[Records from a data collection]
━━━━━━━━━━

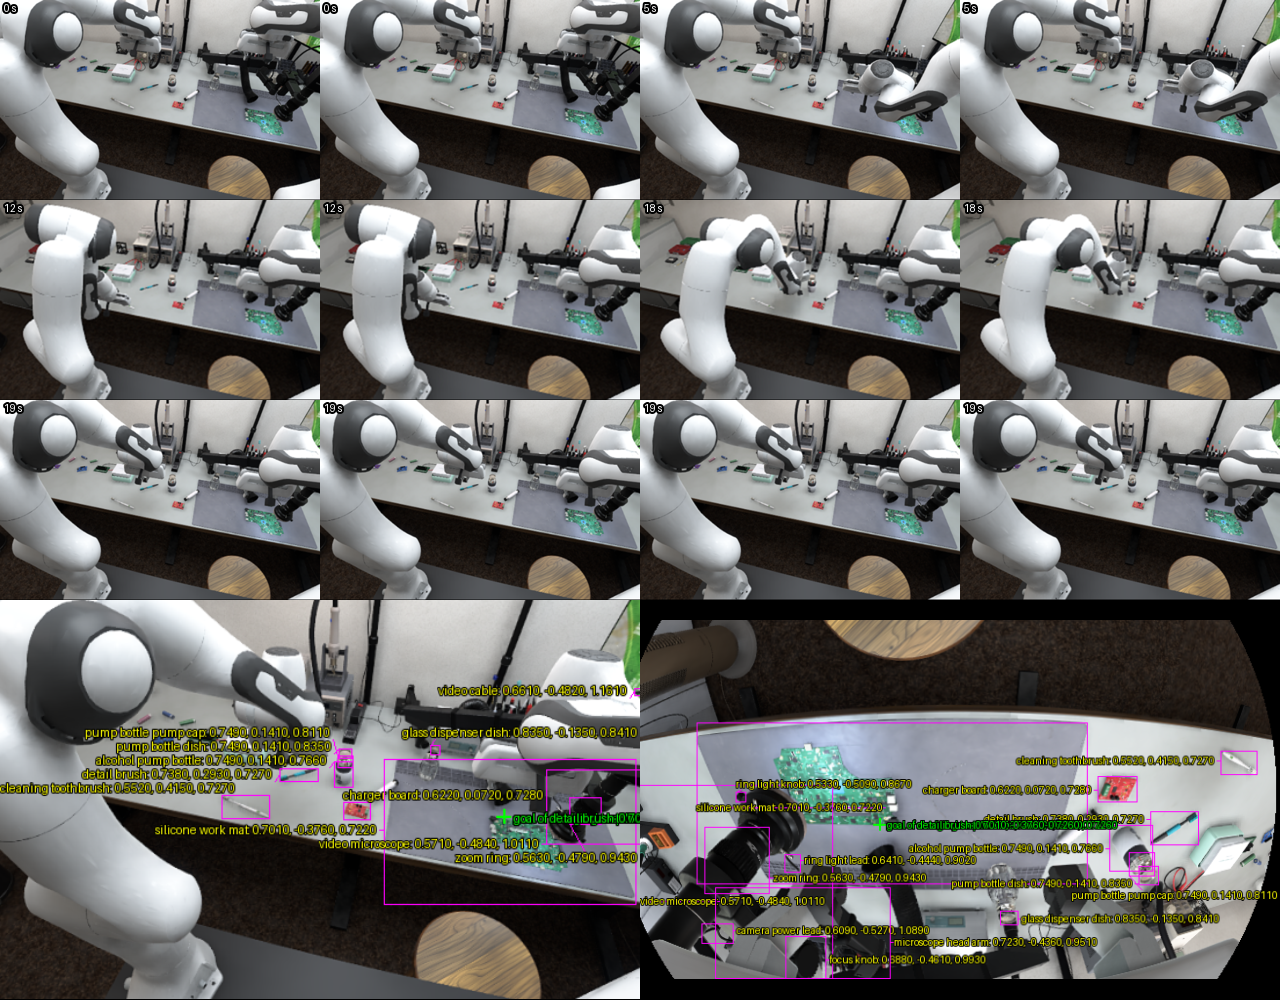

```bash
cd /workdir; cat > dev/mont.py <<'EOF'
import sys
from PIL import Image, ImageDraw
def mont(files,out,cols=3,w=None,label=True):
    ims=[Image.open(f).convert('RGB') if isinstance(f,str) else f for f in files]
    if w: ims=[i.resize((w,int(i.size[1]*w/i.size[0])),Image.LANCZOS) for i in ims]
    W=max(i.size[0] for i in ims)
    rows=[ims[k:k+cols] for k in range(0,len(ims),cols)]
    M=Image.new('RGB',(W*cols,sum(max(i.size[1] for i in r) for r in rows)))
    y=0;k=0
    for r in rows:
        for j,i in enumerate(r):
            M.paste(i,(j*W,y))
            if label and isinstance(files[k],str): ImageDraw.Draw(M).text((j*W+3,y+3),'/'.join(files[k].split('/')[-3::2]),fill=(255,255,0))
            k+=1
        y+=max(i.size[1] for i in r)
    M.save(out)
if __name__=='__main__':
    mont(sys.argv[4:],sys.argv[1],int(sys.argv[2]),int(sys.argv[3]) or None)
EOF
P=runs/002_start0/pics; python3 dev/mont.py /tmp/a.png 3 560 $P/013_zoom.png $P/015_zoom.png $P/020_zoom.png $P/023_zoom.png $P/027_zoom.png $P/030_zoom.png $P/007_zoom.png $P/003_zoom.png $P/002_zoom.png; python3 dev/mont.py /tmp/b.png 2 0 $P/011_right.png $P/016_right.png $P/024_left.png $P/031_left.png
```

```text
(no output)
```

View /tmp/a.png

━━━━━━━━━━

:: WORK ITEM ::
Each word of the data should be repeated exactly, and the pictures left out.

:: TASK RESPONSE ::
```bash
cd /workdir; cat > dev/mont.py <<'EOF'
import sys
from PIL import Image, ImageDraw
def mont(files,out,cols=3,w=None,label=True):
    ims=[Image.open(f).convert('RGB') if isinstance(f,str) else f for f in files]
    if w: ims=[i.resize((w,int(i.size[1]*w/i.size[0])),Image.LANCZOS) for i in ims]
    W=max(i.size[0] for i in ims)
    rows=[ims[k:k+cols] for k in range(0,len(ims),cols)]
    M=Image.new('RGB',(W*cols,sum(max(i.size[1] for i in r) for r in rows)))
    y=0;k=0
    for r in rows:
        for j,i in enumerate(r):
            M.paste(i,(j*W,y))
            if label and isinstance(files[k],str): ImageDraw.Draw(M).text((j*W+3,y+3),'/'.join(files[k].split('/')[-3::2]),fill=(255,255,0))
            k+=1
        y+=max(i.size[1] for i in r)
    M.save(out)
if __name__=='__main__':
    mont(sys.argv[4:],sys.argv[1],int(sys.argv[2]),int(sys.argv[3]) or None)
EOF
P=runs/002_start0/pics; python3 dev/mont.py /tmp/a.png 3 560 $P/013_zoom.png $P/015_zoom.png $P/020_zoom.png $P/023_zoom.png $P/027_zoom.png $P/030_zoom.png $P/007_zoom.png $P/003_zoom.png $P/002_zoom.png; python3 dev/mont.py /tmp/b.png 2 0 $P/011_right.png $P/016_right.png $P/024_left.png $P/031_left.png
```

```text
(no output)
```

View /tmp/a.png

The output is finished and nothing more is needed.